- Born: 1961 (age 64–65) Tehran, Imperial State of Iran
- Education: California State University, Northridge USC Marshall School of Business
- Occupations: Founder & CEO of Nimes Capital
- Spouse: Angella Maddahi
- Children: 2 sons
- Parent(s): Younes Nazarian Soraya Nazarian
- Relatives: Izak Parviz Nazarian (uncle) Sam Nazarian (brother) Shulamit Nazarian (sister) Emina Cunmulaj (sister-in-law)
- Website: NimesCapital.com

= David Nazarian =

American investor

David Nazarian is an American businessman, investor and philanthropist.

==Early life==
David Nazarian was born circa 1961 in Tehran, Iran. His father, Younes Nazarian, was a businessman and philanthropist. His mother, Soraya Nazarian, is a philanthropist. His paternal uncle, Izak Parviz Nazarian, was also a businessman and philanthropist. Nazarian immigrated to the United States with his parents during the Iranian Revolution of 1979.

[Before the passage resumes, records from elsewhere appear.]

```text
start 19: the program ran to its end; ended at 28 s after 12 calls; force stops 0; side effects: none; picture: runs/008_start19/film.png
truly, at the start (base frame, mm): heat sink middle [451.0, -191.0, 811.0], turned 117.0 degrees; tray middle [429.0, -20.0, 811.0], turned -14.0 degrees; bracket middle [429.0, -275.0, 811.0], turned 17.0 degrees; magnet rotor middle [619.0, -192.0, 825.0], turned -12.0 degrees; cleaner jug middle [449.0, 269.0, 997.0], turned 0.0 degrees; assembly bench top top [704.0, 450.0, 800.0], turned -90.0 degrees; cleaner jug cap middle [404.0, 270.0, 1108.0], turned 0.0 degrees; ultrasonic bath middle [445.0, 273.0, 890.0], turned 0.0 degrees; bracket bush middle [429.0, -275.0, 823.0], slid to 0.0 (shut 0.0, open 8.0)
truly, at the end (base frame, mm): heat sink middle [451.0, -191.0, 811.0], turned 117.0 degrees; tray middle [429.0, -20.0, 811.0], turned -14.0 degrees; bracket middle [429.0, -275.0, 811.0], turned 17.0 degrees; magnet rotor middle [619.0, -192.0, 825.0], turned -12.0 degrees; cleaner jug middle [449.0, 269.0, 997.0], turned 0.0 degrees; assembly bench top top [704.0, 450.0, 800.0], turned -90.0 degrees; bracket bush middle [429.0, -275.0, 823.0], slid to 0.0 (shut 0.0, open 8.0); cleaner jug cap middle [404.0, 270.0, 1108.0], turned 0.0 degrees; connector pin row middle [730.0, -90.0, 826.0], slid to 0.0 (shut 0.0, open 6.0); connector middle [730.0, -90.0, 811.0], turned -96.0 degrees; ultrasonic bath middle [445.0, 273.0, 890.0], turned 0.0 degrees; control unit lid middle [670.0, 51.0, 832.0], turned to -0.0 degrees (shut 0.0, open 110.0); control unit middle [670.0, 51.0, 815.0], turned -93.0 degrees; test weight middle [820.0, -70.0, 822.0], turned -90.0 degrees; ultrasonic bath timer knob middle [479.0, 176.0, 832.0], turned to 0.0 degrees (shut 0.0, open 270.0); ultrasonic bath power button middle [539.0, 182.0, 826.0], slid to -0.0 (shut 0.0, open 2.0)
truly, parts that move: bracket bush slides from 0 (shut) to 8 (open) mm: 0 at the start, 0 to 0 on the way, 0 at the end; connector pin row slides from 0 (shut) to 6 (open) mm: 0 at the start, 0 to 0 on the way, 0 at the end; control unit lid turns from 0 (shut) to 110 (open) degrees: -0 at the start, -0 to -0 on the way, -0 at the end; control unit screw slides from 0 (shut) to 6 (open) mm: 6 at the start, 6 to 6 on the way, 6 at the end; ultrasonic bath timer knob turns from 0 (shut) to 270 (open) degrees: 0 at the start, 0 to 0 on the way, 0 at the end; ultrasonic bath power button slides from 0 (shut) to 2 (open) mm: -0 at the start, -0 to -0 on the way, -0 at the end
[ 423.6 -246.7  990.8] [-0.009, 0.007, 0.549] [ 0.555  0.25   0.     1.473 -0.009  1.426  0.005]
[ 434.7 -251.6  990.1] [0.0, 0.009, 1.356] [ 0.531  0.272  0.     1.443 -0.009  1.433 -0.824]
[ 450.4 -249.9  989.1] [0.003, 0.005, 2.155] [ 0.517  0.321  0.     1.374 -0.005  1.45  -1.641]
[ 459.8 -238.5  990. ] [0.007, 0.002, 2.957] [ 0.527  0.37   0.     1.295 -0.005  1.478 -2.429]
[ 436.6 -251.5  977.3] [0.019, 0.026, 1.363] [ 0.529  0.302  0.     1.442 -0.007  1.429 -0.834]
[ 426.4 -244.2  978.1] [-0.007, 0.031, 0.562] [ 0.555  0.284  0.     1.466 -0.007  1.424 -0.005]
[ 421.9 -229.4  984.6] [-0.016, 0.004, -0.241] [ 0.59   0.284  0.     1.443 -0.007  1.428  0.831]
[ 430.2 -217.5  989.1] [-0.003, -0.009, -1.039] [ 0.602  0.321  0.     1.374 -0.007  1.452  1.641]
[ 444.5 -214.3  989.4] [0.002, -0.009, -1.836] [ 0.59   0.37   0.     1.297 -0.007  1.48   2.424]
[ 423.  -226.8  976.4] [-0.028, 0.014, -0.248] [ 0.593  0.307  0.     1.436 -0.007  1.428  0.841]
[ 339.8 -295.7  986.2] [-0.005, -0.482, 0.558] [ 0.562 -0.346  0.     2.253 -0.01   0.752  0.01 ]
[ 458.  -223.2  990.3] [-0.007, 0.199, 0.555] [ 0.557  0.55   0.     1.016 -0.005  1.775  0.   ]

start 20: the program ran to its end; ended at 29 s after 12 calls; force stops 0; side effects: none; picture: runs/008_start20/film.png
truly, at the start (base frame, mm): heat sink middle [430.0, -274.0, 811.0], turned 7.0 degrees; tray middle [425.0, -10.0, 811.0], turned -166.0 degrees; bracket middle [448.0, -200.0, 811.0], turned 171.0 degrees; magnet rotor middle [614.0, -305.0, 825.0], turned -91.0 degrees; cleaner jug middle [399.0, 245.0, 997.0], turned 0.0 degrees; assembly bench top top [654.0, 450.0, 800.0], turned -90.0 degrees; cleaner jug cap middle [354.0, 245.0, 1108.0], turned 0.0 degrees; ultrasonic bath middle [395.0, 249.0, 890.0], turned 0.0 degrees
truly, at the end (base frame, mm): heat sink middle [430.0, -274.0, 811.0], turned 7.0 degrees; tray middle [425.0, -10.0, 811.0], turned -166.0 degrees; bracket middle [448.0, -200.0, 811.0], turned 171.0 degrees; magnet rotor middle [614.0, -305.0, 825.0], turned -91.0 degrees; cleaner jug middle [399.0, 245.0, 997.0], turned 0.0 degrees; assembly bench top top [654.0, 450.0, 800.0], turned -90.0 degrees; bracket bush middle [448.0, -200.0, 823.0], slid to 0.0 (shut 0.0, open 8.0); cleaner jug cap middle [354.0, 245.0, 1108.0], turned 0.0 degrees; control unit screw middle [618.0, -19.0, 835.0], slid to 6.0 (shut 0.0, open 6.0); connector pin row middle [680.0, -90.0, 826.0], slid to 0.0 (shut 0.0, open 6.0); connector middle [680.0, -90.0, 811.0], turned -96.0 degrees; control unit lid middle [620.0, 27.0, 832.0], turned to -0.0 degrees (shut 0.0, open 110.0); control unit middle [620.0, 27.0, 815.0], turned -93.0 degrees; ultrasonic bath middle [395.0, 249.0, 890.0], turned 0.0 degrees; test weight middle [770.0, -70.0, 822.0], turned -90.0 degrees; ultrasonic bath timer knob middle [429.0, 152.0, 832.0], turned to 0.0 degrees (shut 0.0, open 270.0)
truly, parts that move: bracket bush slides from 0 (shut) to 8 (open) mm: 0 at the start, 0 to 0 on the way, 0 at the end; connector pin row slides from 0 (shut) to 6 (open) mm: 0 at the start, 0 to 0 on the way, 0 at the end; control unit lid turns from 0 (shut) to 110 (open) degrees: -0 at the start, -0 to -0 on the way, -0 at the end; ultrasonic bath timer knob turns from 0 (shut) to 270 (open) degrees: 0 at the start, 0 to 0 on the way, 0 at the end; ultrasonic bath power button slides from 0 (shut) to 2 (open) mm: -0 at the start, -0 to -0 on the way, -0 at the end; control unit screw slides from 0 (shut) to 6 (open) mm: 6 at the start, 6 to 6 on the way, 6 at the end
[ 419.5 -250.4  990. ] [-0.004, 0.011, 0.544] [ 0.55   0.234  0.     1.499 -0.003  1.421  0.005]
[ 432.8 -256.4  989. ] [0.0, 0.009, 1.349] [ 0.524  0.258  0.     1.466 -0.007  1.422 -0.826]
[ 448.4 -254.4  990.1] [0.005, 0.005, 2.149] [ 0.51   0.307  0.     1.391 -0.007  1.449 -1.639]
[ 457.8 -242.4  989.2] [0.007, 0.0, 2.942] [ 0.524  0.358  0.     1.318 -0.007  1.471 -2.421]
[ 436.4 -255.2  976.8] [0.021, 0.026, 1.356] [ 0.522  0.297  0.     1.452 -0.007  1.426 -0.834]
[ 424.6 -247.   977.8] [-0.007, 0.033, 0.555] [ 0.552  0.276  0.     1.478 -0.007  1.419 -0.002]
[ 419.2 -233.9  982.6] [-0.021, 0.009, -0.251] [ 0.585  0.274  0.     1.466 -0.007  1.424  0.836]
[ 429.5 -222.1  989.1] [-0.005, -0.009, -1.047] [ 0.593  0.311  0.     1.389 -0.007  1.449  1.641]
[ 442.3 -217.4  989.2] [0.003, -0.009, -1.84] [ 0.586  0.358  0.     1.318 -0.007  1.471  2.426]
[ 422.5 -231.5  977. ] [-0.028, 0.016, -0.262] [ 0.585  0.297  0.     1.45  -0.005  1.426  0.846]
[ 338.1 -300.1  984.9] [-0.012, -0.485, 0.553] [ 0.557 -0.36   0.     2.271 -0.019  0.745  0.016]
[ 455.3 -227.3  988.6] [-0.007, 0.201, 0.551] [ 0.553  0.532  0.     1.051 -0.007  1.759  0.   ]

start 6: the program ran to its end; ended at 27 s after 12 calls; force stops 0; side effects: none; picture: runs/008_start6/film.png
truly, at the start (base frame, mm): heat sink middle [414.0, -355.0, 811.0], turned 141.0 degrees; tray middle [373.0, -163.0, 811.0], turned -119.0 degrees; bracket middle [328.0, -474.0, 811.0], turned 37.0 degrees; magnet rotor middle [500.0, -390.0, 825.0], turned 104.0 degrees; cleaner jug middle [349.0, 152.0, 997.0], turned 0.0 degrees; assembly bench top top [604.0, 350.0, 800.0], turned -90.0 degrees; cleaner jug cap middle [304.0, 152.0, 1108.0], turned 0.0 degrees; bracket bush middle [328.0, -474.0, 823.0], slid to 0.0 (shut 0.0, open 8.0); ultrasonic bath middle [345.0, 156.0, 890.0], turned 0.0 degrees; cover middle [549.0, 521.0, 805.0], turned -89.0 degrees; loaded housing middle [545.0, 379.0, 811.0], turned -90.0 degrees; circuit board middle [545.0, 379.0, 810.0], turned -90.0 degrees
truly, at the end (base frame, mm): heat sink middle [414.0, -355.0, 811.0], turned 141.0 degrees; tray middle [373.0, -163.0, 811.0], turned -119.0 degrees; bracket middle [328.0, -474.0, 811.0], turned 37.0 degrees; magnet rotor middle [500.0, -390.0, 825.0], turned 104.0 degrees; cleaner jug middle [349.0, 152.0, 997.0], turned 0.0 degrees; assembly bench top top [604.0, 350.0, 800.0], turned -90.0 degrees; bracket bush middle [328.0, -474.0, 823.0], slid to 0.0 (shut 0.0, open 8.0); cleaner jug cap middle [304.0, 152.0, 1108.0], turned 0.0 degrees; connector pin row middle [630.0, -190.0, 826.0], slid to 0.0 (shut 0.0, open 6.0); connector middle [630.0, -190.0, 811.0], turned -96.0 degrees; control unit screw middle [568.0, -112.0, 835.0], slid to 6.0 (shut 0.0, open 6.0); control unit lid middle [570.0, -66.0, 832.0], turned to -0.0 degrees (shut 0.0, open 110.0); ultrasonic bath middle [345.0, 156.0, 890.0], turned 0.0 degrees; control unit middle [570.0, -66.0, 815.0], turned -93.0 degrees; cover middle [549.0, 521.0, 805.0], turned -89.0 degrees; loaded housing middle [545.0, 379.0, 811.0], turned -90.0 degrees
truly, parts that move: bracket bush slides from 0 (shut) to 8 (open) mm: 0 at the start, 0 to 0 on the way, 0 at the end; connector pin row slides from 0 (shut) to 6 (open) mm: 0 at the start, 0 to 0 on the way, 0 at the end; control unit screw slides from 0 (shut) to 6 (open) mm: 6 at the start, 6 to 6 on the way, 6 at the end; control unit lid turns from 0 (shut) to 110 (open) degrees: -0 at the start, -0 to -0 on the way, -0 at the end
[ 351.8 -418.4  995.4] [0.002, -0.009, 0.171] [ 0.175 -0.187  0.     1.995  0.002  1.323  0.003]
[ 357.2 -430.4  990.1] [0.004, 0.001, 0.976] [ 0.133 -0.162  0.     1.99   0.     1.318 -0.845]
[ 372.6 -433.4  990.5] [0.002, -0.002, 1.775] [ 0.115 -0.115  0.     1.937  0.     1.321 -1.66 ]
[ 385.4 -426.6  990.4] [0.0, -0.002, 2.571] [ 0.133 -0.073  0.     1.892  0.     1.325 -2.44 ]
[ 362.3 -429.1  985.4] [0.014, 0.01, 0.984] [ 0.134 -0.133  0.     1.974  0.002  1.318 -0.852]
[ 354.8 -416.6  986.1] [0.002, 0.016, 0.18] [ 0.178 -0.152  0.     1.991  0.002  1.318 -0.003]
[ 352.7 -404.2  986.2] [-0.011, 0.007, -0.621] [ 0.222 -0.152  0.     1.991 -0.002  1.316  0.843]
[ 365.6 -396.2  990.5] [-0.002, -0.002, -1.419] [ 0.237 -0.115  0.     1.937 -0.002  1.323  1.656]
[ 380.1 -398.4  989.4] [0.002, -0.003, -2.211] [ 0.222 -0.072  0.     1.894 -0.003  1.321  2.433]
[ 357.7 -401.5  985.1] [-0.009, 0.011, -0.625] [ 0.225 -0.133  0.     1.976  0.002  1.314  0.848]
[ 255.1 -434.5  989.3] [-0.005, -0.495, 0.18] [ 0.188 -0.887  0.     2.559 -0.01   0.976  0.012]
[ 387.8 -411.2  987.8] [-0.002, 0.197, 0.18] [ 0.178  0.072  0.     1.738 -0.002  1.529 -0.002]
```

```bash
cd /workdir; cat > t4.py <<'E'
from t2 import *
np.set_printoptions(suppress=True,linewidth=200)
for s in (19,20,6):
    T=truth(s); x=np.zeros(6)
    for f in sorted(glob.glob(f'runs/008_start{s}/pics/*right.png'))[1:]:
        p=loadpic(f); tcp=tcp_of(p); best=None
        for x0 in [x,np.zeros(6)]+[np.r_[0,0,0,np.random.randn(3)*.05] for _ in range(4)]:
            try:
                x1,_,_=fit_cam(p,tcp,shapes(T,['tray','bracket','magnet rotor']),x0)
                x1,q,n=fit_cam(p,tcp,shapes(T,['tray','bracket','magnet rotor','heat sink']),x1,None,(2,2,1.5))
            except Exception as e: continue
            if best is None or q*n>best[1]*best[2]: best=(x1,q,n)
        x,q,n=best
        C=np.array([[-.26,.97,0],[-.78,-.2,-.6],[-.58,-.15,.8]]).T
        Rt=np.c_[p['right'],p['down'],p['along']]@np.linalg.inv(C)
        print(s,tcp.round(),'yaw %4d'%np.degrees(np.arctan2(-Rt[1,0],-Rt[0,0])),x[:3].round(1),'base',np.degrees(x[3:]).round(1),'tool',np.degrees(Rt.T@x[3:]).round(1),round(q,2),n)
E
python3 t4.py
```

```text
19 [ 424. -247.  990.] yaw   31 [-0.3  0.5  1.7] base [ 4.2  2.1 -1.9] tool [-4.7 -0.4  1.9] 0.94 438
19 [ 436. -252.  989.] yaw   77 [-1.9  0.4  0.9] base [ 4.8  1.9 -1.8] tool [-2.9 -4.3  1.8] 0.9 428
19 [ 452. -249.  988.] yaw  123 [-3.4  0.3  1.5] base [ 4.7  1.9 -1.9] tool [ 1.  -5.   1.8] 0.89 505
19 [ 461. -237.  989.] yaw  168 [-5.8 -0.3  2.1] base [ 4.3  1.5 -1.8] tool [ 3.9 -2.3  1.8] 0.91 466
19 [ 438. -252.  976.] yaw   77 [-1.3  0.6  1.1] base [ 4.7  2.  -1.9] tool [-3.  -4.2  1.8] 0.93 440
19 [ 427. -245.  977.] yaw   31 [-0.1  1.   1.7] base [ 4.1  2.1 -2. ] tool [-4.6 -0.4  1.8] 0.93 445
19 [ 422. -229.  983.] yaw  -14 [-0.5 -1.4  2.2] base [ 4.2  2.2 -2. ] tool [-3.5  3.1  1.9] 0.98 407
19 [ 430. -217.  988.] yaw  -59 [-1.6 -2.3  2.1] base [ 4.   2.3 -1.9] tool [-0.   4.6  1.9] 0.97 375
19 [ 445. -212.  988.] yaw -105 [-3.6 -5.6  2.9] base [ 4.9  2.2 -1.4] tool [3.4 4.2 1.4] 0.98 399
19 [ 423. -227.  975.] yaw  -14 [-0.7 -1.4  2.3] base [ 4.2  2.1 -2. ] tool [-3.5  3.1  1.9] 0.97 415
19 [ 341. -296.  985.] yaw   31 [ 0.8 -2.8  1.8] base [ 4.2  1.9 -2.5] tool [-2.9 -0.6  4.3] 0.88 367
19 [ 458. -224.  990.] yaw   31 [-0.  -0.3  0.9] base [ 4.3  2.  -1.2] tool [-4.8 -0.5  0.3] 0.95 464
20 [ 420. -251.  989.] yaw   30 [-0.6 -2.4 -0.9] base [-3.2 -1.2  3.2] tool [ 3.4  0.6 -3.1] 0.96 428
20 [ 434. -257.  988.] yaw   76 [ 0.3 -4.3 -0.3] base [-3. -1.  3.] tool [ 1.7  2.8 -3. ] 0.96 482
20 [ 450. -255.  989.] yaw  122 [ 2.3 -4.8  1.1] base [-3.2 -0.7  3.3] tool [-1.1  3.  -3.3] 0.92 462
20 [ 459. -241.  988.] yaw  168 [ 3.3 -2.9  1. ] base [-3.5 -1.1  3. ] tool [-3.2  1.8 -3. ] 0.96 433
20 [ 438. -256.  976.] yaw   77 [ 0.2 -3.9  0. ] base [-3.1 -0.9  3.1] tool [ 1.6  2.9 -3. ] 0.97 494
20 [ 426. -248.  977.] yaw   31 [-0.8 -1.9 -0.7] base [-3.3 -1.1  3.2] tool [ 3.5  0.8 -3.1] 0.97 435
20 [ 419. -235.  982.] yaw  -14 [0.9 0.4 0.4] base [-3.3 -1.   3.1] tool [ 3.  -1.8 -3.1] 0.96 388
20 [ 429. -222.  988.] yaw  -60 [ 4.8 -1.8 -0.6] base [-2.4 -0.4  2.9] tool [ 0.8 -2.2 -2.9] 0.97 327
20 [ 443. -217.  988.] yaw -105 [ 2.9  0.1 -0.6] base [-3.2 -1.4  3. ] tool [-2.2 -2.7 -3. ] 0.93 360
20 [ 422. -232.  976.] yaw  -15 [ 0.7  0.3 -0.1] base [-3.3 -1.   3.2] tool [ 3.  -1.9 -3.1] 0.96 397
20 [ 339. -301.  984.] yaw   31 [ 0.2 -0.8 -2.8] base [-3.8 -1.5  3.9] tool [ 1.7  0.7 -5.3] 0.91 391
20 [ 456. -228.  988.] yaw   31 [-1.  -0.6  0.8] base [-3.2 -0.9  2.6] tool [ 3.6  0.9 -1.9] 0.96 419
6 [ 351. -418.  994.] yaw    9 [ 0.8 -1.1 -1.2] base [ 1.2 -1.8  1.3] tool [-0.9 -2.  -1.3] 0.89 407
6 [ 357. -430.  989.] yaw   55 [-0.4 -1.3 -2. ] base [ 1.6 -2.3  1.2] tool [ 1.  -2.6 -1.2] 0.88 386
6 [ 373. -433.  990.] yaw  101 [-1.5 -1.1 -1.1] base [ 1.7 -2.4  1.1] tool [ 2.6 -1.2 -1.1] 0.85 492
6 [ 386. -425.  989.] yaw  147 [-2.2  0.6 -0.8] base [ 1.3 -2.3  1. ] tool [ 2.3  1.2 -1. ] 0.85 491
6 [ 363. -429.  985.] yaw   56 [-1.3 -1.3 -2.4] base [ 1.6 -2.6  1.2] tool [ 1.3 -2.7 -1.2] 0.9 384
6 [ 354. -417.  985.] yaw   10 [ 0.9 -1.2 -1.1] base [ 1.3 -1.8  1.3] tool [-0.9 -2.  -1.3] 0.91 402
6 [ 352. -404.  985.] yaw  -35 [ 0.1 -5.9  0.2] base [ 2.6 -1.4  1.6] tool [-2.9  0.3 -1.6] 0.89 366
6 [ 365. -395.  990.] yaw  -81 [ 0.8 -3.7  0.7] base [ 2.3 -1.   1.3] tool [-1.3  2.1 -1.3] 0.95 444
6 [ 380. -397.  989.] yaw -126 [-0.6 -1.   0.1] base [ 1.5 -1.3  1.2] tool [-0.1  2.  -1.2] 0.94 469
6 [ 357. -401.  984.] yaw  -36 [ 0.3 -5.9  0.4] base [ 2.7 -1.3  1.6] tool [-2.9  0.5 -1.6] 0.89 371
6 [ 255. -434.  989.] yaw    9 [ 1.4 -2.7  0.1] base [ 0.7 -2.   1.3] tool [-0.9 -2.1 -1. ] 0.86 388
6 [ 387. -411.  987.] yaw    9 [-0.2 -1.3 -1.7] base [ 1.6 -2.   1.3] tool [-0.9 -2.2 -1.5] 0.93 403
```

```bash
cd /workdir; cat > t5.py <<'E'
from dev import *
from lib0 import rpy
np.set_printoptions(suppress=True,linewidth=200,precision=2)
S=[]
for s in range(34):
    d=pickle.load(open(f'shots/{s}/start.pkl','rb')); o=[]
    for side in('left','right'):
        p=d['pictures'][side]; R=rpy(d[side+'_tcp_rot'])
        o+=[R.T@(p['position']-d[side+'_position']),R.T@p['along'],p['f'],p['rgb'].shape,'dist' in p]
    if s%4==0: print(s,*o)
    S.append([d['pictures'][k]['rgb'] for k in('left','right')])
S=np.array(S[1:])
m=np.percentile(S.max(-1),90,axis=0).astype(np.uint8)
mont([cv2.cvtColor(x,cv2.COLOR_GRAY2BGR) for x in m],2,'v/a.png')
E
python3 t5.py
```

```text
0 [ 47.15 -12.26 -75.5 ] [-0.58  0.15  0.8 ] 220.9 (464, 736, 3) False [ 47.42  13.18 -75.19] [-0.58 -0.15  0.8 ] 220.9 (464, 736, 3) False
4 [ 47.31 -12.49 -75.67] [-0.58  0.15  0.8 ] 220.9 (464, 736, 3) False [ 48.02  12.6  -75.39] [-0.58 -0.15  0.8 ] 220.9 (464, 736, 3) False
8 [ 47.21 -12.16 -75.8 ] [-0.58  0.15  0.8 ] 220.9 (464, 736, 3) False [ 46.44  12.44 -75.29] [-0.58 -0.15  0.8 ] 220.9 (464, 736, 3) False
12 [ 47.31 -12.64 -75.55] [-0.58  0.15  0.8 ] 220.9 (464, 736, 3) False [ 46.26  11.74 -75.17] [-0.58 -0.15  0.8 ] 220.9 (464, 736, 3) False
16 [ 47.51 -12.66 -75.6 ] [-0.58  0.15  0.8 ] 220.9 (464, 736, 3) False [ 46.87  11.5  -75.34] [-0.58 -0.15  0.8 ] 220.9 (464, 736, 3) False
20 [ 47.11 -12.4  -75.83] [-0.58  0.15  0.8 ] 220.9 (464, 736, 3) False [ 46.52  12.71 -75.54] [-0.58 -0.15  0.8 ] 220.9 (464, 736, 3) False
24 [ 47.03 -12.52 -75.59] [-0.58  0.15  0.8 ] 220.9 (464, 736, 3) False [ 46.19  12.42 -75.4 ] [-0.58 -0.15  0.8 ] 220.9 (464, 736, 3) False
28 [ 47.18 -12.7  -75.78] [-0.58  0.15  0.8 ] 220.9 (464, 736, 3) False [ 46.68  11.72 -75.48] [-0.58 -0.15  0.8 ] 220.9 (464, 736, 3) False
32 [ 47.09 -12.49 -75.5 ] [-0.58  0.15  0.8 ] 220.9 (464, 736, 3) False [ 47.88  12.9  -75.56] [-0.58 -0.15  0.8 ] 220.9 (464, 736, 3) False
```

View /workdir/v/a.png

He graduated from California State University, Northridge, where he received a Bachelor of Science degree in Business Administration in 1982. He received a Master of Business Administration from the USC Marshall School of Business.

==Career==
Nazarian is the founder of Nîmes Capital, an investment firm, and serves as its chief executive officer. Nazarian and his family became early major shareholders of Qualcomm when one of their investments joined forces with the communication company in 1988. He acquired real estate from the Resolution Trust Corporation in the first half of the 1990s. Additionally, he acquired hotels in the early 2000s and sold them for profit in 2008. He has also created venture funds that invested in wireless and broadband technology as well as clean energy. In 2012, Nîmes Capital acquired TD Food Group, a fast food company which owns and operates Pizza Hut and Taco Bell restaurants in Hawaii, Guam and Saipan, from Brentwood Associates. Nîmes sold the company to Restaurant Brands New Zealand in 2017 for a reported $105 million. In 2018, Nazarian acquired a portfolio of mid-sized operating companies and real estate holdings focused on multi-family, student housing and hotel assets. Nîmes Real Estate, a subsidiary of his Nazarian Enterprises, in 2021 had $1 billion in acquisitions.

==Philanthropy==
He serves on the board of governors of Cedars-Sinai Medical Center. He serves as the chair of the investment committee and a member of the board of directors of the UCLA Foundation. He also serves on the board of leaders of the USC Marshall School of Business and the Harvard Graduate School Leadership Institute.

With his wife, he endowed the David and Angella Nazarian Youth Leadership Program at Sinai Temple, a conservative synagogue in Westwood, for children from the 9th to the 12th grade. In 2014, they were also honored for their Jewish and pro-Israel philanthropy by Hillel 818, the chapter of Hillel: The Foundation for Jewish Campus Life for students at California State University, Northridge (CSUN), Pierce College and the Los Angeles Valley College. Additionally, they endowed the Angella and David Nazarian Social Innovators in Residence program at the Wharton School of the University of Pennsylvania.

In 2014, he made a charitable contribution of $10 million to his alma mater, CSUN. He also chairs a campaign to fundraise an additional $15 million. As a result, the CSUN David Nazarian College of Business and Economics was named in his honor. He was also a member of the leadership board of the Terasaki Institute for Biomedical Innovation.

==Personal life==
He is married to Angella Maddahi, a former academic, non-fiction author, conference organizer and philanthropist. They have two sons.

== Awards ==
Nazarian and his wife Angella were recipients of the 2018 Ellis Island Medal of Honor, which are awarded to “American citizens whom exemplify a life dedicated to community service. These are individuals who preserve and celebrate the history, traditions and values of their ancestry while exemplifying the values of the American way of life, and who are dedicated to creating a better world for us all.”